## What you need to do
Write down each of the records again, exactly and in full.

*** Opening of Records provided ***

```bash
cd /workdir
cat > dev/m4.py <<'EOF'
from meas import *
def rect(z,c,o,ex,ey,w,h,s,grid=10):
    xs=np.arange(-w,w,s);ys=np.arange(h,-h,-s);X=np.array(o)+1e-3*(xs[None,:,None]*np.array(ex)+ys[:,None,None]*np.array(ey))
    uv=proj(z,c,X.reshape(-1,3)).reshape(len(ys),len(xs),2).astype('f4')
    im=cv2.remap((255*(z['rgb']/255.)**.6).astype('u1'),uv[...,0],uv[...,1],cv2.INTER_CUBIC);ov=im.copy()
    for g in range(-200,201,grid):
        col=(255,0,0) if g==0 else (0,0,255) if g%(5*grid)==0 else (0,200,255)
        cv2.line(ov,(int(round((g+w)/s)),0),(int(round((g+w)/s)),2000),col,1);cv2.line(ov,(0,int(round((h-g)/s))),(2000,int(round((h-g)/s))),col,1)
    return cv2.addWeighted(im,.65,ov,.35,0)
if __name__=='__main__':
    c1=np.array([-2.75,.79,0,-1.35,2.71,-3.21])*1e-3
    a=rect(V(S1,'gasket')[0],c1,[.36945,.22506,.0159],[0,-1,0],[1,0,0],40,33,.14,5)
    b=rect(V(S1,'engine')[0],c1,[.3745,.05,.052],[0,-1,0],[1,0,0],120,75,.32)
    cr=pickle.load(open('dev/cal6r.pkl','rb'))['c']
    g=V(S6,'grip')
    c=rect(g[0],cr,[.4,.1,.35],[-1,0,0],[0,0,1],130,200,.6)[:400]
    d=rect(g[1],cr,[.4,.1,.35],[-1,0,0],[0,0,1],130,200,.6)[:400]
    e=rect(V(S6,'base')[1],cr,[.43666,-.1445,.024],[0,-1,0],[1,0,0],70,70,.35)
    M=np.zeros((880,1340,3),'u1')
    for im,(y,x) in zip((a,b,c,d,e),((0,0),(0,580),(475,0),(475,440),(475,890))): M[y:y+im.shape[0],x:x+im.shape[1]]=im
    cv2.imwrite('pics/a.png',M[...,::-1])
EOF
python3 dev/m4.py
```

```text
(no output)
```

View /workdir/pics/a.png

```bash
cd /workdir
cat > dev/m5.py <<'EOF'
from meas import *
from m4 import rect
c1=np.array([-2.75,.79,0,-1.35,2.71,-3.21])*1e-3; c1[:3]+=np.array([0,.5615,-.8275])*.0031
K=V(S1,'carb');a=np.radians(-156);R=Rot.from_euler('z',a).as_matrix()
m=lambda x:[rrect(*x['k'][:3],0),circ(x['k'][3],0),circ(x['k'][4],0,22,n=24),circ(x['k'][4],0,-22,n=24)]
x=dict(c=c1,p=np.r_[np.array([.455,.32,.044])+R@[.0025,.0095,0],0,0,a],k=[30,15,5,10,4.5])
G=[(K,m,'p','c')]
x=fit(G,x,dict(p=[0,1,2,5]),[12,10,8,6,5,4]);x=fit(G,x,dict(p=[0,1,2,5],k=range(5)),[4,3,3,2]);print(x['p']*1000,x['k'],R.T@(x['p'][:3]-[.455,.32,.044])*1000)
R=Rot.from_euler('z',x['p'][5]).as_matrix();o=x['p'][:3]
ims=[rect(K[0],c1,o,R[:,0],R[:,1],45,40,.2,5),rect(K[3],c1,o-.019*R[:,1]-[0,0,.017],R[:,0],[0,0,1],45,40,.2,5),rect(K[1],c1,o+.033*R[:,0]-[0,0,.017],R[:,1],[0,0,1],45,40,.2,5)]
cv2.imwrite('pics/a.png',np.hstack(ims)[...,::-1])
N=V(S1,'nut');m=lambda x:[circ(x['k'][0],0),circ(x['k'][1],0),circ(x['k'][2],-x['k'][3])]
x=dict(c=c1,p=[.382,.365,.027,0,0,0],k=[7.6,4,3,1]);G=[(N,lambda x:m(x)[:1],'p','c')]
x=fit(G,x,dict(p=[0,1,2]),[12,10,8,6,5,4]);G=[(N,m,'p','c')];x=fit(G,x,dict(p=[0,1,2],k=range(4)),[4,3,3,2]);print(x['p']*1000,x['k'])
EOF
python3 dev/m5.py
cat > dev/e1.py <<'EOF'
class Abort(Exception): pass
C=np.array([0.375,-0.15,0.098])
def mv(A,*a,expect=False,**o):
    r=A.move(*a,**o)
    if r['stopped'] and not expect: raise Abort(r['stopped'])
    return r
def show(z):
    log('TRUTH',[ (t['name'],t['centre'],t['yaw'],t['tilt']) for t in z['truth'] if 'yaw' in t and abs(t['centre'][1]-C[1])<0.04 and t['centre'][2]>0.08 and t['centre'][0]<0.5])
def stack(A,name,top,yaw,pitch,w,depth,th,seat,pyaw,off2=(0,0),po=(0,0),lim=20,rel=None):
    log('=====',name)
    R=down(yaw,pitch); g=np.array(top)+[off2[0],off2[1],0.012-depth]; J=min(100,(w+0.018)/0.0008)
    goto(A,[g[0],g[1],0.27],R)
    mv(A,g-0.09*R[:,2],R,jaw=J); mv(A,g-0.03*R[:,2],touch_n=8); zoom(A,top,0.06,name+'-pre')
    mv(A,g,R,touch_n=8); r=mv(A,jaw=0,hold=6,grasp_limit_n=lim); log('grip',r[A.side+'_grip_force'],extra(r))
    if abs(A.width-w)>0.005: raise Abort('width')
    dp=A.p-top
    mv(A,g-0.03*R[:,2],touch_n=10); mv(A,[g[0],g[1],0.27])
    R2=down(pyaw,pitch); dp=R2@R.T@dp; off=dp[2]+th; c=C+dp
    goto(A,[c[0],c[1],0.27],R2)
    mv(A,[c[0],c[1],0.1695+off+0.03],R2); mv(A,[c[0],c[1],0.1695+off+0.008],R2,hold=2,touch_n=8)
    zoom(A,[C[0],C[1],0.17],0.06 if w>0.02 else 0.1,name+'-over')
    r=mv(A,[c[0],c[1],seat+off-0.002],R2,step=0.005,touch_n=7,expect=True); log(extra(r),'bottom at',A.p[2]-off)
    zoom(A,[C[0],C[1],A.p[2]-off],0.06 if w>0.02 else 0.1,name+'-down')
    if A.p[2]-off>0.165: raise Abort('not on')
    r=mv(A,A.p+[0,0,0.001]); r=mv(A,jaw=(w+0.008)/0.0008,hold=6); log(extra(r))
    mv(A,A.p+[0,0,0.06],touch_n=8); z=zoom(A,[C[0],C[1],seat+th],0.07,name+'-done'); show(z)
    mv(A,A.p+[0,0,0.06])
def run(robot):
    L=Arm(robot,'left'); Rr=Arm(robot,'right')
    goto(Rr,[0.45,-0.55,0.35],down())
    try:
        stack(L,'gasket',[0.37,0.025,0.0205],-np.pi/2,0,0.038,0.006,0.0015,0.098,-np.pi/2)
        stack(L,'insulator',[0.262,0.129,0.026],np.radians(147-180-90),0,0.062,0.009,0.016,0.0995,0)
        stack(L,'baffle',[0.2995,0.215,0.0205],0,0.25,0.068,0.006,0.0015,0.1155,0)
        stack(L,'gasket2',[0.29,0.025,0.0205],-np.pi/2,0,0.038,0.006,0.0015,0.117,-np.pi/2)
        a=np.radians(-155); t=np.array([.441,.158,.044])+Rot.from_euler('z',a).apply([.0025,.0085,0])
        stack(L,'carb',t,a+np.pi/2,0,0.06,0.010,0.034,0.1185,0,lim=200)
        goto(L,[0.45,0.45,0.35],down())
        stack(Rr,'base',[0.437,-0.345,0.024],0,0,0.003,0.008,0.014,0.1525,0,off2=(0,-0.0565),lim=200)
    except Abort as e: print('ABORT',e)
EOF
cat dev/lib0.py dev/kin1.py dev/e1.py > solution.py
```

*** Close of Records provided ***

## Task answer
```bash
cd /workdir
cat > dev/m4.py <<'EOF'
from meas import *
def rect(z,c,o,ex,ey,w,h,s,grid=10):
    xs=np.arange(-w,w,s);ys=np.arange(h,-h,-s);X=np.array(o)+1e-3*(xs[None,:,None]*np.array(ex)+ys[:,None,None]*np.array(ey))
    uv=proj(z,c,X.reshape(-1,3)).reshape(len(ys),len(xs),2).astype('f4')
    im=cv2.remap((255*(z['rgb']/255.)**.6).astype('u1'),uv[...,0],uv[...,1],cv2.INTER_CUBIC);ov=im.copy()
    for g in range(-200,201,grid):
        col=(255,0,0) if g==0 else (0,0,255) if g%(5*grid)==0 else (0,200,255)
        cv2.line(ov,(int(round((g+w)/s)),0),(int(round((g+w)/s)),2000),col,1);cv2.line(ov,(0,int(round((h-g)/s))),(2000,int(round((h-g)/s))),col,1)
    return cv2.addWeighted(im,.65,ov,.35,0)
if __name__=='__main__':
    c1=np.array([-2.75,.79,0,-1.35,2.71,-3.21])*1e-3
    a=rect(V(S1,'gasket')[0],c1,[.36945,.22506,.0159],[0,-1,0],[1,0,0],40,33,.14,5)
    b=rect(V(S1,'engine')[0],c1,[.3745,.05,.052],[0,-1,0],[1,0,0],120,75,.32)
    cr=pickle.load(open('dev/cal6r.pkl','rb'))['c']
    g=V(S6,'grip')
    c=rect(g[0],cr,[.4,.1,.35],[-1,0,0],[0,0,1],130,200,.6)[:400]
    d=rect(g[1],cr,[.4,.1,.35],[-1,0,0],[0,0,1],130,200,.6)[:400]
    e=rect(V(S6,'base')[1],cr,[.43666,-.1445,.024],[0,-1,0],[1,0,0],70,70,.35)
    M=np.zeros((880,1340,3),'u1')
    for im,(y,x) in zip((a,b,c,d,e),((0,0),(0,580),(475,0),(475,440),(475,890))): M[y:y+im.shape[0],x:x+im.shape[1]]=im
    cv2.imwrite('pics/a.png',M[...,::-1])
EOF
python3 dev/m4.py
```

```text
(no output)
```

View /workdir/pics/a.png

```bash
cd /workdir
cat > dev/m5.py <<'EOF'
from meas import *
from m4 import rect
c1=np.array([-2.75,.79,0,-1.35,2.71,-3.21])*1e-3; c1[:3]+=np.array([0,.5615,-.8275])*.0031
K=V(S1,'carb');a=np.radians(-156);R=Rot.from_euler('z',a).as_matrix()
m=lambda x:[rrect(*x['k'][:3],0),circ(x['k'][3],0),circ(x['k'][4],0,22,n=24),circ(x['k'][4],0,-22,n=24)]
x=dict(c=c1,p=np.r_[np.array([.455,.32,.044])+R@[.0025,.0095,0],0,0,a],k=[30,15,5,10,4.5])
G=[(K,m,'p','c')]
x=fit(G,x,dict(p=[0,1,2,5]),[12,10,8,6,5,4]);x=fit(G,x,dict(p=[0,1,2,5],k=range(5)),[4,3,3,2]);print(x['p']*1000,x['k'],R.T@(x['p'][:3]-[.455,.32,.044])*1000)
R=Rot.from_euler('z',x['p'][5]).as_matrix();o=x['p'][:3]
ims=[rect(K[0],c1,o,R[:,0],R[:,1],45,40,.2,5),rect(K[3],c1,o-.019*R[:,1]-[0,0,.017],R[:,0],[0,0,1],45,40,.2,5),rect(K[1],c1,o+.033*R[:,0]-[0,0,.017],R[:,1],[0,0,1],45,40,.2,5)]
cv2.imwrite('pics/a.png',np.hstack(ims)[...,::-1])
N=V(S1,'nut');m=lambda x:[circ(x['k'][0],0),circ(x['k'][1],0),circ(x['k'][2],-x['k'][3])]
x=dict(c=c1,p=[.382,.365,.027,0,0,0],k=[7.6,4,3,1]);G=[(N,lambda x:m(x)[:1],'p','c')]
x=fit(G,x,dict(p=[0,1,2]),[12,10,8,6,5,4]);G=[(N,m,'p','c')];x=fit(G,x,dict(p=[0,1,2],k=range(4)),[4,3,3,2]);print(x['p']*1000,x['k'])
EOF
python3 dev/m5.py
cat > dev/e1.py <<'EOF'
class Abort(Exception): pass
C=np.array([0.375,-0.15,0.098])
def mv(A,*a,expect=False,**o):
    r=A.move(*a,**o)
    if r['stopped'] and not expect: raise Abort(r['stopped'])
    return r
def show(z):
    log('TRUTH',[ (t['name'],t['centre'],t['yaw'],t['tilt']) for t in z['truth'] if 'yaw' in t and abs(t['centre'][1]-C[1])<0.04 and t['centre'][2]>0.08 and t['centre'][0]<0.5])
def stack(A,name,top,yaw,pitch,w,depth,th,seat,pyaw,off2=(0,0),po=(0,0),lim=20,rel=None):
    log('=====',name)
    R=down(yaw,pitch); g=np.array(top)+[off2[0],off2[1],0.012-depth]; J=min(100,(w+0.018)/0.0008)
    goto(A,[g[0],g[1],0.27],R)
    mv(A,g-0.09*R[:,2],R,jaw=J); mv(A,g-0.03*R[:,2],touch_n=8); zoom(A,top,0.06,name+'-pre')
    mv(A,g,R,touch_n=8); r=mv(A,jaw=0,hold=6,grasp_limit_n=lim); log('grip',r[A.side+'_grip_force'],extra(r))
    if abs(A.width-w)>0.005: raise Abort('width')
    dp=A.p-top
    mv(A,g-0.03*R[:,2],touch_n=10); mv(A,[g[0],g[1],0.27])
    R2=down(pyaw,pitch); dp=R2@R.T@dp; off=dp[2]+th; c=C+dp
    goto(A,[c[0],c[1],0.27],R2)
    mv(A,[c[0],c[1],0.1695+off+0.03],R2); mv(A,[c[0],c[1],0.1695+off+0.008],R2,hold=2,touch_n=8)
    zoom(A,[C[0],C[1],0.17],0.06 if w>0.02 else 0.1,name+'-over')
    r=mv(A,[c[0],c[1],seat+off-0.002],R2,step=0.005,touch_n=7,expect=True); log(extra(r),'bottom at',A.p[2]-off)
    zoom(A,[C[0],C[1],A.p[2]-off],0.06 if w>0.02 else 0.1,name+'-down')
    if A.p[2]-off>0.165: raise Abort('not on')
    r=mv(A,A.p+[0,0,0.001]); r=mv(A,jaw=(w+0.008)/0.0008,hold=6); log(extra(r))
    mv(A,A.p+[0,0,0.06],touch_n=8); z=zoom(A,[C[0],C[1],seat+th],0.07,name+'-done'); show(z)
    mv(A,A.p+[0,0,0.06])
def run(robot):
    L=Arm(robot,'left'); Rr=Arm(robot,'right')
    goto(Rr,[0.45,-0.55,0.35],down())
    try:
        stack(L,'gasket',[0.37,0.025,0.0205],-np.pi/2,0,0.038,0.006,0.0015,0.098,-np.pi/2)
        stack(L,'insulator',[0.262,0.129,0.026],np.radians(147-180-90),0,0.062,0.009,0.016,0.0995,0)
        stack(L,'baffle',[0.2995,0.215,0.0205],0,0.25,0.068,0.006,0.0015,0.1155,0)
        stack(L,'gasket2',[0.29,0.025,0.0205],-np.pi/2,0,0.038,0.006,0.0015,0.117,-np.pi/2)
        a=np.radians(-155); t=np.array([.441,.158,.044])+Rot.from_euler('z',a).apply([.0025,.0085,0])
        stack(L,'carb',t,a+np.pi/2,0,0.06,0.010,0.034,0.1185,0,lim=200)
        goto(L,[0.45,0.45,0.35],down())
        stack(Rr,'base',[0.437,-0.345,0.024],0,0,0.003,0.008,0.014,0.1525,0,off2=(0,-0.0565),lim=200)
    except Abort as e: print('ABORT',e)
EOF
cat dev/lib0.py dev/kin1.py dev/e1.py > solution.py
```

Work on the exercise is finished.